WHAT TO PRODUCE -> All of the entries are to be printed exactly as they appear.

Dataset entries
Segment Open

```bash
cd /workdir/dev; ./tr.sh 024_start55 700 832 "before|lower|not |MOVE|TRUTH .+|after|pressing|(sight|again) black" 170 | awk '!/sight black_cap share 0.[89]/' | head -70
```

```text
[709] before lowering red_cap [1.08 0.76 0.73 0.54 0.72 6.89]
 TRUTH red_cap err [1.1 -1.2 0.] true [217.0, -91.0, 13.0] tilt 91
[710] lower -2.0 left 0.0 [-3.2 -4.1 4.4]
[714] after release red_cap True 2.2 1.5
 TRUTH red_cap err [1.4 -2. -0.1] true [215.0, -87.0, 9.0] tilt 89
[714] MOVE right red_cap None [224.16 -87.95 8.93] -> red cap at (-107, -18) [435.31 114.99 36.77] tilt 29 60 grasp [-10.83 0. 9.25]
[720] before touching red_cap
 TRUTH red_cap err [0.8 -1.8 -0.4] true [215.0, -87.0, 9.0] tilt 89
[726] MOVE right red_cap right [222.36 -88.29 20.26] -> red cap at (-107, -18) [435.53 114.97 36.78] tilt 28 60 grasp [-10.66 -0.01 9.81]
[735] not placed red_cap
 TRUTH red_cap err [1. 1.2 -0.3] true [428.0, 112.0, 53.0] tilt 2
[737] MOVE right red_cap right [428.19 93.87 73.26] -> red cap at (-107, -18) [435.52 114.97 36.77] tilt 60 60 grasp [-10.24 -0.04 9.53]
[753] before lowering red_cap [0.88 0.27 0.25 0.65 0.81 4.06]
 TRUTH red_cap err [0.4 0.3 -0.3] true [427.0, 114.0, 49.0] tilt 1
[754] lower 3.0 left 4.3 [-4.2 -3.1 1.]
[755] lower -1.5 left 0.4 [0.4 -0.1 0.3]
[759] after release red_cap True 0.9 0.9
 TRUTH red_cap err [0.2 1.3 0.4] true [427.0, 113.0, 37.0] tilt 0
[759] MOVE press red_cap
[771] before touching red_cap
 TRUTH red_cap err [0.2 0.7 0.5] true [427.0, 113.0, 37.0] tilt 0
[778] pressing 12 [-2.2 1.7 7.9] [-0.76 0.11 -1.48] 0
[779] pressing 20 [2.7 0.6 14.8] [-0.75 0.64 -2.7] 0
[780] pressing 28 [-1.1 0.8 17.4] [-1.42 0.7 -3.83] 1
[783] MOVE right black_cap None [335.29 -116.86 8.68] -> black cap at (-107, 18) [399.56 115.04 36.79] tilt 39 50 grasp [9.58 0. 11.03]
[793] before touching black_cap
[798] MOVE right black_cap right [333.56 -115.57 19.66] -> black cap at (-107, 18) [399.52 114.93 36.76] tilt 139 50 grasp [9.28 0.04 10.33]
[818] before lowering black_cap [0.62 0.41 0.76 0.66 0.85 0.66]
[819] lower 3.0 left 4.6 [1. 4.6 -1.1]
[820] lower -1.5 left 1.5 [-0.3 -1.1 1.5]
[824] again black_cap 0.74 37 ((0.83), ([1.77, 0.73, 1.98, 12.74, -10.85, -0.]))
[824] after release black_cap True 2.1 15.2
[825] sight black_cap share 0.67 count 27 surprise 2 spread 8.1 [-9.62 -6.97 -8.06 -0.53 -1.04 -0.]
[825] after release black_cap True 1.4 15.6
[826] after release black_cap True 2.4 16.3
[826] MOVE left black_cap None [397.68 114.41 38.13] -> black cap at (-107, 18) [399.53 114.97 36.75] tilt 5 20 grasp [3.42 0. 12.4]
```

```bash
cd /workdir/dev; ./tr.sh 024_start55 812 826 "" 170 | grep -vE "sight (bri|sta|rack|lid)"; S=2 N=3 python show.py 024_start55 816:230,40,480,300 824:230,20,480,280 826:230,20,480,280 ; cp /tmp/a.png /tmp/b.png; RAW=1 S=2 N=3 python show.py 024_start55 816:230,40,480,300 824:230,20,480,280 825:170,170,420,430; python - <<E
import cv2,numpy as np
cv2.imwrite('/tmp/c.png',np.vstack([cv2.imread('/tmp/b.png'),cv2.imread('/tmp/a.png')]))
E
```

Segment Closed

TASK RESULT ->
```bash
cd /workdir/dev; ./tr.sh 024_start55 700 832 "before|lower|not |MOVE|TRUTH .+|after|pressing|(sight|again) black" 170 | awk '!/sight black_cap share 0.[89]/' | head -70
```

```text
[709] before lowering red_cap [1.08 0.76 0.73 0.54 0.72 6.89]
 TRUTH red_cap err [1.1 -1.2 0.] true [217.0, -91.0, 13.0] tilt 91
[710] lower -2.0 left 0.0 [-3.2 -4.1 4.4]
[714] after release red_cap True 2.2 1.5
 TRUTH red_cap err [1.4 -2. -0.1] true [215.0, -87.0, 9.0] tilt 89
[714] MOVE right red_cap None [224.16 -87.95 8.93] -> red cap at (-107, -18) [435.31 114.99 36.77] tilt 29 60 grasp [-10.83 0. 9.25]
[720] before touching red_cap
 TRUTH red_cap err [0.8 -1.8 -0.4] true [215.0, -87.0, 9.0] tilt 89
[726] MOVE right red_cap right [222.36 -88.29 20.26] -> red cap at (-107, -18) [435.53 114.97 36.78] tilt 28 60 grasp [-10.66 -0.01 9.81]
[735] not placed red_cap
 TRUTH red_cap err [1. 1.2 -0.3] true [428.0, 112.0, 53.0] tilt 2
[737] MOVE right red_cap right [428.19 93.87 73.26] -> red cap at (-107, -18) [435.52 114.97 36.77] tilt 60 60 grasp [-10.24 -0.04 9.53]
[753] before lowering red_cap [0.88 0.27 0.25 0.65 0.81 4.06]
 TRUTH red_cap err [0.4 0.3 -0.3] true [427.0, 114.0, 49.0] tilt 1
[754] lower 3.0 left 4.3 [-4.2 -3.1 1.]
[755] lower -1.5 left 0.4 [0.4 -0.1 0.3]
[759] after release red_cap True 0.9 0.9
 TRUTH red_cap err [0.2 1.3 0.4] true [427.0, 113.0, 37.0] tilt 0
[759] MOVE press red_cap
[771] before touching red_cap
 TRUTH red_cap err [0.2 0.7 0.5] true [427.0, 113.0, 37.0] tilt 0
[778] pressing 12 [-2.2 1.7 7.9] [-0.76 0.11 -1.48] 0
[779] pressing 20 [2.7 0.6 14.8] [-0.75 0.64 -2.7] 0
[780] pressing 28 [-1.1 0.8 17.4] [-1.42 0.7 -3.83] 1
[783] MOVE right black_cap None [335.29 -116.86 8.68] -> black cap at (-107, 18) [399.56 115.04 36.79] tilt 39 50 grasp [9.58 0. 11.03]
[793] before touching black_cap
[798] MOVE right black_cap right [333.56 -115.57 19.66] -> black cap at (-107, 18) [399.52 114.93 36.76] tilt 139 50 grasp [9.28 0.04 10.33]
[818] before lowering black_cap [0.62 0.41 0.76 0.66 0.85 0.66]
[819] lower 3.0 left 4.6 [1. 4.6 -1.1]
[820] lower -1.5 left 1.5 [-0.3 -1.1 1.5]
[824] again black_cap 0.74 37 ((0.83), ([1.77, 0.73, 1.98, 12.74, -10.85, -0.]))
[824] after release black_cap True 2.1 15.2
[825] sight black_cap share 0.67 count 27 surprise 2 spread 8.1 [-9.62 -6.97 -8.06 -0.53 -1.04 -0.]
[825] after release black_cap True 1.4 15.6
[826] after release black_cap True 2.4 16.3
[826] MOVE left black_cap None [397.68 114.41 38.13] -> black cap at (-107, 18) [399.53 114.97 36.75] tilt 5 20 grasp [3.42 0. 12.4]
```

```bash
cd /workdir/dev; ./tr.sh 024_start55 812 826 "" 170 | grep -vE "sight (bri|sta|rack|lid)"; S=2 N=3 python show.py 024_start55 816:230,40,480,300 824:230,20,480,280 826:230,20,480,280 ; cp /tmp/a.png /tmp/b.png; RAW=1 S=2 N=3 python show.py 024_start55 816:230,40,480,300 824:230,20,480,280 825:170,170,420,430; python - <<E
import cv2,numpy as np
cv2.imwrite('/tmp/c.png',np.vstack([cv2.imread('/tmp/b.png'),cv2.imread('/tmp/a.png')]))
E
```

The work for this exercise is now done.